“I’m not mad,” he screamed. “I’m sane! Nobody can put me away—I’m not mad, Tab, you know I’m not.”

“You are just the maddest thing that ever lived,” said Tab inflexibly. “Thank God I saved Ursula—” the words were out of his lips before he regretted them.

He had turned the mind of the man at the door in the last direction he wanted it to go.

“Ursula—mine! Do you hear, she’s mine now.”

Tab heard the clash of the trowel as it was thrown down and the sound of hurrying feet, growing fainter.

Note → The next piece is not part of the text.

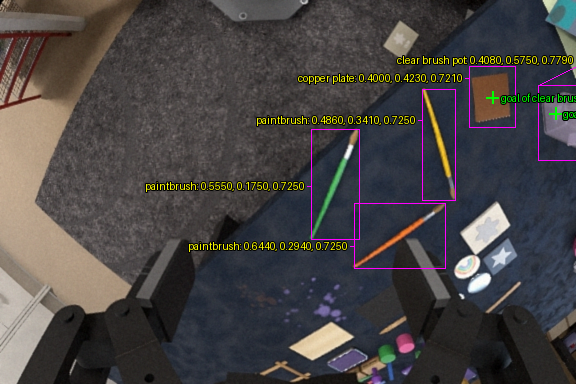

Tab wriggled himself to his knees, threw back his weight and came to his feet. It was a terrible strain to support himself, but he was standing, doubled up grotesquely but free to move his feet a few inches at a time. So he crept to the table and leaning over, pulled the key toward him with his chin. He brought it carefully to the edge, then gripped the handle in his teeth and shuffled to the door. But the lock was set so close to the wall that he could not get his head into position to insert the key. He tried twice, and then what he feared, happened. The key dropped from his teeth with a clang to the floor.

He was on the point of kneeling when he heard somebody moving about, Rex opened the door to the sitting-room and shouted something; what it was, Tab could not hear, but there came to him a noise as if somebody was breaking sticks. Crack, crack, crack! it went, and then he sniffed. It was a faint smell of burning petrol he had detected, and he knew that for him the worst had happened. Mayfield was on fire.

XXXIV

“No answer,” said Exchange.

Mr. Carver rubbed his nose irritably and glanced up at the clock. Then he lifted the instrument again.